Catherine Morocco is the author of two poetry books, Moon without Craters or Shadows (2014), Dakota Fruit (2019) and a chapbook, Prairie Canto (2016). Her poems appear in The Massachusetts Review, Prairie Schooner, Hamilton Stone Review and Poet’s Billow. “Son’s Story” won the Dana Foundation prize for poetry about the brain. She first authored two books for educators, Visionary Middle Schools and Supported Literacy for Adolescents. Catherine lives in Newton MA. 

Tzynya Pinchback is a disabled writer and author of the chapbook, How to Make Pink Confetti (Dancing Girl Press, 2012). She is an alumna of Hurston/Wright Foundation’s Writers Week. Her work has been nominated for a Pushcart Prize and recently has appeared in American Poetry Journal, the Aurorean, Mom Egg Review, Poets in Pajamas Reading Series, and Up the Staircase Quarterly. Her work-in-progress, Praise Song for the Shut-in, seeks to interrogate the impact of intergenerational trauma on the black woman body. Finalist for the 2020 Plymouth, MA inaugural poet laureate post, Tzynya hosts Behind the Moleskine video series, and blogs at tzynyapinchback.com.

Sarah Dickenson Snyder lives in Vermont, carves in stone, and rides her bike. Travel opens her eyes. She has three poetry collections, The Human Contract (2017), Notes from a Nomad (nominated for the Massachusetts Book Awards 2018), and With a Polaroid Camera (2019) with recent work in Rattle, Lily Poetry Review, and RHINO. sarahdickensonsnyder.com

Anastasia Vassos’ poems appear in RHINO, SWWIM, Rust+Moth, Thrush Poetry Journal, Comstock Review and elsewhere. Her poems have received honorable mention from Marge Piercy in the Joe Gouveia Outermost Poetry Contest.

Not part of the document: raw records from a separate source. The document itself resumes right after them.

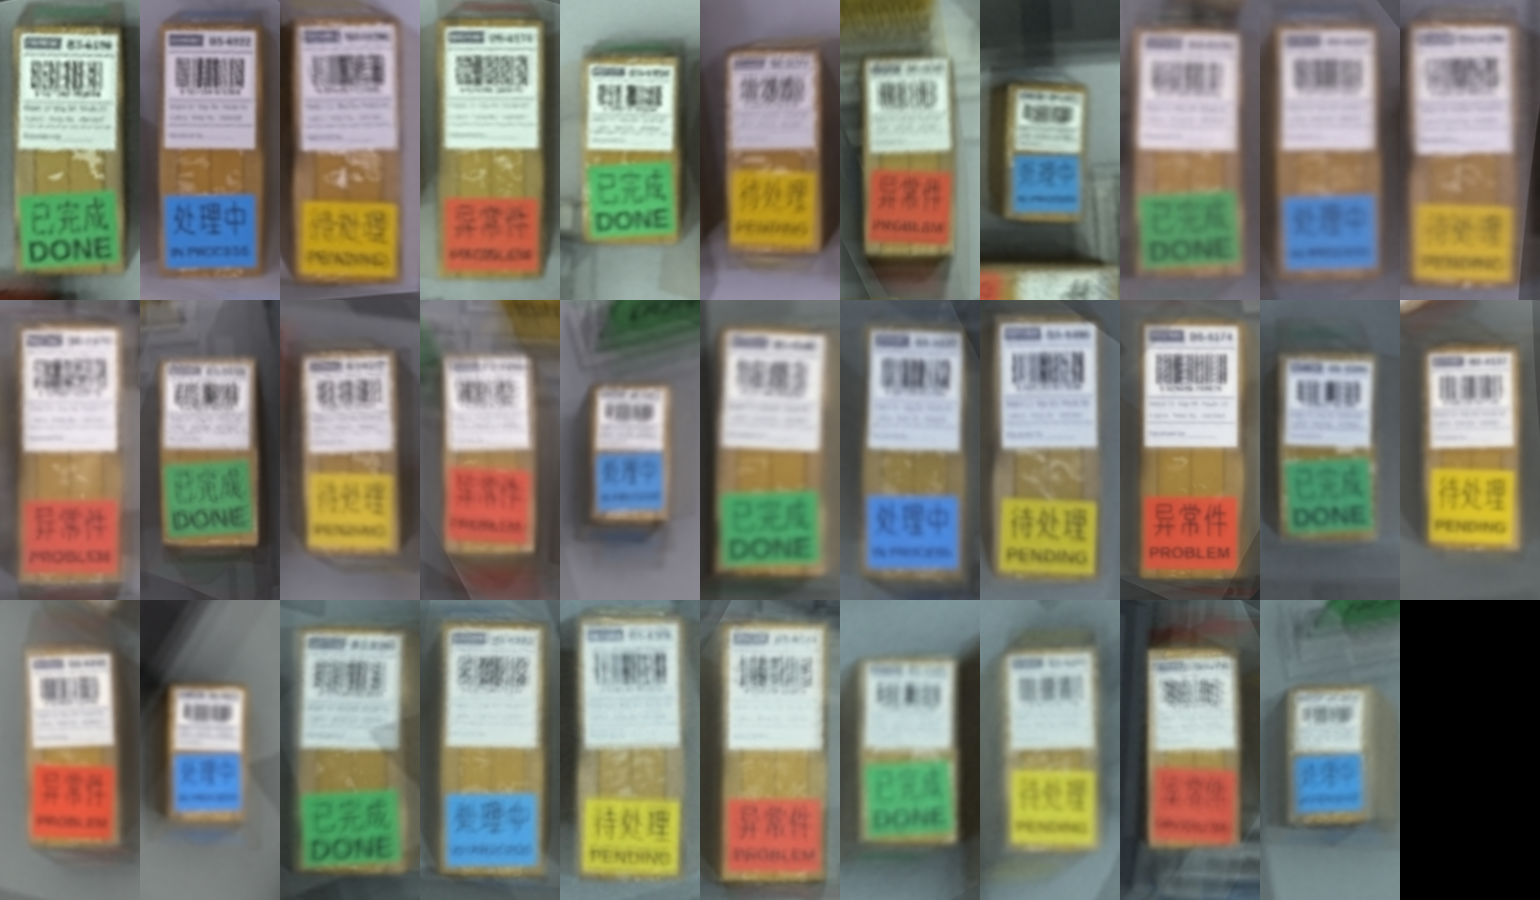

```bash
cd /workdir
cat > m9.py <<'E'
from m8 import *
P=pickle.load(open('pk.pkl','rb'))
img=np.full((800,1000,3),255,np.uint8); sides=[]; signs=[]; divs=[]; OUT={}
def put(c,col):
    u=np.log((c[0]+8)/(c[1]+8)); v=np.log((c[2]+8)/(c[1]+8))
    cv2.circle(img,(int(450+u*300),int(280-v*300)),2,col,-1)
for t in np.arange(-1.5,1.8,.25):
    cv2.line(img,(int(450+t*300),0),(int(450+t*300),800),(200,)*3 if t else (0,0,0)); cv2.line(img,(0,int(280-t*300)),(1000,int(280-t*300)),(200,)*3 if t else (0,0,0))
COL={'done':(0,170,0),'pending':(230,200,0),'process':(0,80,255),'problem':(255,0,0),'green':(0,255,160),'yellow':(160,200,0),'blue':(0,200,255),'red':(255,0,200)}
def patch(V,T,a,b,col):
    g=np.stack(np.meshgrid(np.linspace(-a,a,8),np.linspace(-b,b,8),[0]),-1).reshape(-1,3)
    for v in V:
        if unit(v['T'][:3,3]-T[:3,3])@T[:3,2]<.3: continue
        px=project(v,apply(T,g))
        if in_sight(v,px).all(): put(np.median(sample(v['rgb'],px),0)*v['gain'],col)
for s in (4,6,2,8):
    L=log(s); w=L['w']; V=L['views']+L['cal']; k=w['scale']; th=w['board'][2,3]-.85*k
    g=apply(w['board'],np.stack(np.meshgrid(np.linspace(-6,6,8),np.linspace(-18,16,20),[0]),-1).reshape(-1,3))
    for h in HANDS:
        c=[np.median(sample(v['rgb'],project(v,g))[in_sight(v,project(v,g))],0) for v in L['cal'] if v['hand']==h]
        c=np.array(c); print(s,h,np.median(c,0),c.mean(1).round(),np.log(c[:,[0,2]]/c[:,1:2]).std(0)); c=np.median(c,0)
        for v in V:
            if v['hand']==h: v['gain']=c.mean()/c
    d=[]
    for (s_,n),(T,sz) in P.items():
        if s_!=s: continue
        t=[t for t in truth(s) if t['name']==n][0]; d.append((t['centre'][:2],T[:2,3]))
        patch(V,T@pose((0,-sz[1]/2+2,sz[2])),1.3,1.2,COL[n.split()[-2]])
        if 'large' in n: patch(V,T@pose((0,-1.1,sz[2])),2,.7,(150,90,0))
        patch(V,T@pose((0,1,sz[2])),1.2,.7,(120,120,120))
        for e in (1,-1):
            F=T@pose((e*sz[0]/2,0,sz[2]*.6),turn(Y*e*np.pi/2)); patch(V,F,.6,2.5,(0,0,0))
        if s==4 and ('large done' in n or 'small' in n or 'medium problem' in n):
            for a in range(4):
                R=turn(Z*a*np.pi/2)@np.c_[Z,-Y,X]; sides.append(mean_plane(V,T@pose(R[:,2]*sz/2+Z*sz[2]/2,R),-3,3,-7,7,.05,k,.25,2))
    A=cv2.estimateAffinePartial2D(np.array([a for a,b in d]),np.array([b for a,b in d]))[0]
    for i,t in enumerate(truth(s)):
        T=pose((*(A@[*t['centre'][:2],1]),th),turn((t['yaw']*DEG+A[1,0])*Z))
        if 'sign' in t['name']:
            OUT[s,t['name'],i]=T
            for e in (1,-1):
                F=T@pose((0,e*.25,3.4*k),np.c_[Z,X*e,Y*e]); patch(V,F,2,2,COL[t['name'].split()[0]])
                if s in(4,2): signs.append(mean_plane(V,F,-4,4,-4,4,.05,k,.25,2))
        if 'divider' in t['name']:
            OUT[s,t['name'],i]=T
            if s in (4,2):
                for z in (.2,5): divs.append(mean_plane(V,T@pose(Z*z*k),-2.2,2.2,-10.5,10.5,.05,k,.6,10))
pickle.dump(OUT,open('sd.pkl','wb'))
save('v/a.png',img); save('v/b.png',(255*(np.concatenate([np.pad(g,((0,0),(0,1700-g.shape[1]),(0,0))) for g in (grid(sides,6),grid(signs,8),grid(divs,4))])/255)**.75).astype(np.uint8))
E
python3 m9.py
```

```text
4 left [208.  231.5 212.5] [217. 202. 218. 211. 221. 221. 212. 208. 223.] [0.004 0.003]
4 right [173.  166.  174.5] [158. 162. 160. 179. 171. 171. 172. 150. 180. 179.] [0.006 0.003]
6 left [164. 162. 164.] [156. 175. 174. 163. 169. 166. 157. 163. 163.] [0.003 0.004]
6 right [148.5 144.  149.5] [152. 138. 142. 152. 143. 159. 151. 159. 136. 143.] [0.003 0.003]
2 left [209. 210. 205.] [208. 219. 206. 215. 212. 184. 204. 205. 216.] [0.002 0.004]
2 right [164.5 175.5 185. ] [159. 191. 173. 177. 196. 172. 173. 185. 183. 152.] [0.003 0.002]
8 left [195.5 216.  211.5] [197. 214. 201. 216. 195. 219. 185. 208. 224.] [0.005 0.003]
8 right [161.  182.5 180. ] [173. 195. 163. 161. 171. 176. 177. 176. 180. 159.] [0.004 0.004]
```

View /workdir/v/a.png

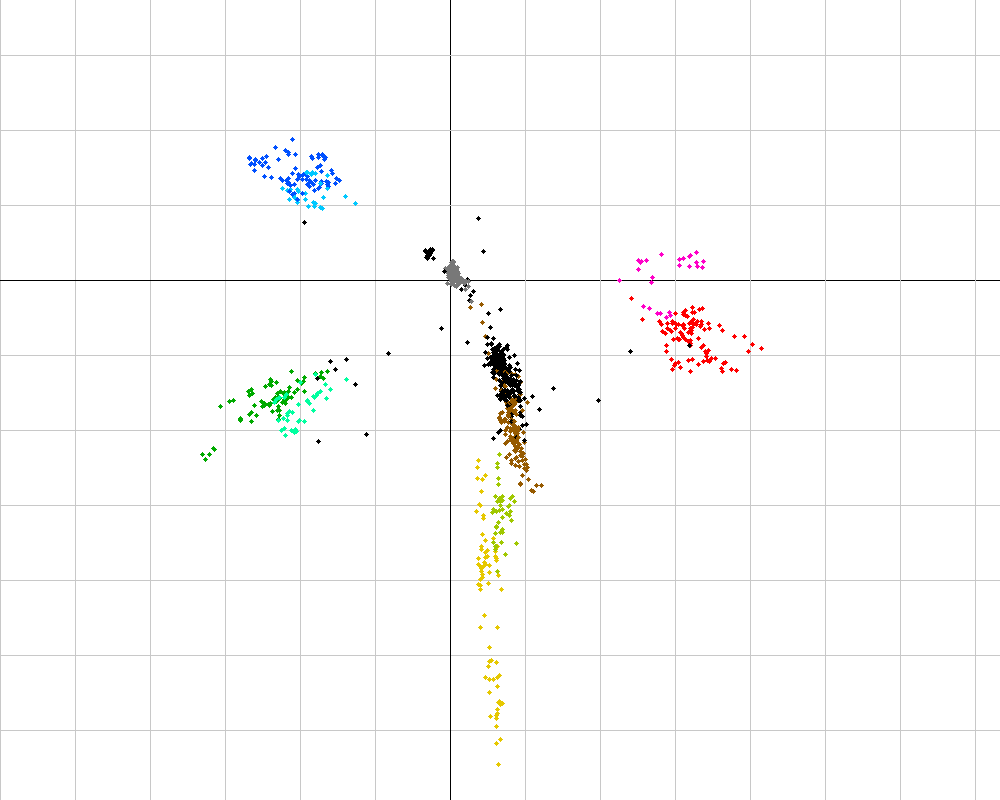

She is the author of “Nike Adjusting Her Sandal” (Nixes Mate, 2021). Her chapbook “The Lesser-Known Riddle of the Sphinx” was named a finalist in Two Sylvias Press Chapbook Prize. A Best of the Net finalist, she was also nominated for the Best New Poets 2021 anthology. She speaks three languages and is a long-distance cyclist. She lives in Boston.

Mark Walsh is a professor of English at Massasoit Community College in Brockton, MA, where he teaches Introduction to Philosophy, Freshman English and British Literature. He has organized poetry events and readings in Plymouth, Quincy and Brockton. Through Massasoit Television, he created and hosted Writers at Work, and a new show this Fall, Out of the Marvelous, which will focus on poets and poetry in Southeastern Massachusetts.  In addition to teaching, Mark is also a writer, having stories, articles and poems published in various newspapers and literary magazines.